There are a couple of additional photos of the same view, and using these I can narrow down the location for all photos to within the yellow oval in the following map, where there is a passageway from Monkwell Street to a small open space in front of the Barbers’ Hall.
The Worshipful Company of Barbers’ is one of the City’s livery companies and had an address on Monkwell Street, although was set back from the street and reach through a passageway.
In the following photo of the same view, but from a slightly different position, there is a pavement between the remains of walls in the foreground. This is the passageway leading from Monkwell Street to the Barbers’ Hall.
And in the following photo which is slightly further back from the previous two, and looking slightly to the right, there is the remains of a wall, with a door. This is where the passageway opened out to the small open space in front of the Barbers’ Hall. The door must have been to whatever was at the rear of the building on the southern side of the passageway.
The majority of the damage done to Monkwell Street was during the night of the 29th December 1940 when the area north of St Paul’s covering the area now occupied by London Wall and the Barbican and Golden Lane estates were devastated by fire and explosives.
The following photo from the London Metropolitan Archive, Collage collection shows Monkwell Street after the raids. The view is looking north with the church of St Giles Cripplegate visible at the end of the street.
Image credit: London Metropolitan Archives, City of London: catalogue ref: M0019302CL
To the left of the photo is an arched passageway leading off from the street. I suspect this was the passageway leading to the Barbers’ Hall. By the time my father took the photos, the area had been cleared down to foundation level to remove the danger of collapsing walls and falling masonry. I do not know why the single building in my father’s photos was left as it does look badly damaged.
Is there anything left of Monkwell Street today? Apart from an element of the name, the answer is no.
I have marked the approximate location of Monkwell Street on today’s map in the extract shown below (Map © OpenStreetMap contributors).
The street ran up from what is now London Wall (previously Silver Street and Falcon Square), to just south of St Giles, where a line of buildings separated the end of Monkwell Street from St Giles churchyard.
On a wet day in October of last year I was in the area of the Barbican and went to have a look at the area once occupied by Monkwell Street. These are poor photos due to the weather, I had intended to return this spring to photograph the area again in better weather, but the Barbican is a bit too far for an exercise walk.
There are no physical remains of Monkwell Street. The name does remain in a route that leads off from Wood Street, the name Monkwell Square applies to this route, and the square in front of Barbers’ Hall.

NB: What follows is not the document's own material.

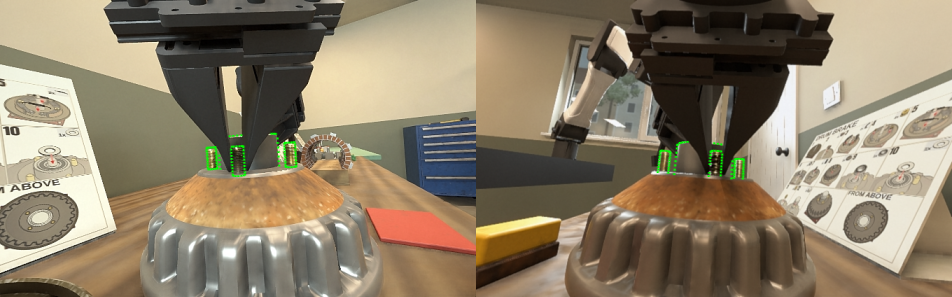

This is not a general access road, it has a barrier across so only accessible for residents of the buildings on the right, the hall and the offices on the left.
The above entrance street to Monkwell Square runs parallel, but slightly to the south of Hart Street on the 1894 OS map.
The following photo is looking across Monkwell Square to the Barbners’ Hall – the light brick building directly across the square. Monkwell Street ran left to right, almost directly in front of Barbers’ Hall in its current location.
The Barbers’ Company is one of the old Companies of the City, dating back to the early 14th century. The company was incorporated by charter in 1461.
For many years there was friction between Barbers and Surgeons. This combination of trades came from the employment of barbers in medieval monasteries for the purpose of blood letting, and as Barbers made use of sharp instruments and their gradual development of basic surgery. A Guild of Surgeons was based in London in the early 15th century, competing with the Barbers’ Company. In 1462 Edward IV granted the Barbers’ their first Royal Charter to regulate the practice of surgery in London.
In 1540 the roles of barbers and surgeons in London were defined by an Act of Parliament. The act also combined regulation of the two trades within the combined Company of Barbers and Surgeons. The act ensured that Barbers could not perform any surgery and Surgeons could not cut hair or shave another, although both trades could continue to pull teeth.
As the profession of Surgery developed and grew in status, the association of Barbers and Surgeons within the same Company was uneasy and an Act of Parliament in 1745 constituted surgeons as a separate body, one that eventually became the Royal College of Surgeons.
From 1919, links between the Barbers’ Company and the Royal College of Surgeons were established and today surgeons are also members of the Barbers’ Company.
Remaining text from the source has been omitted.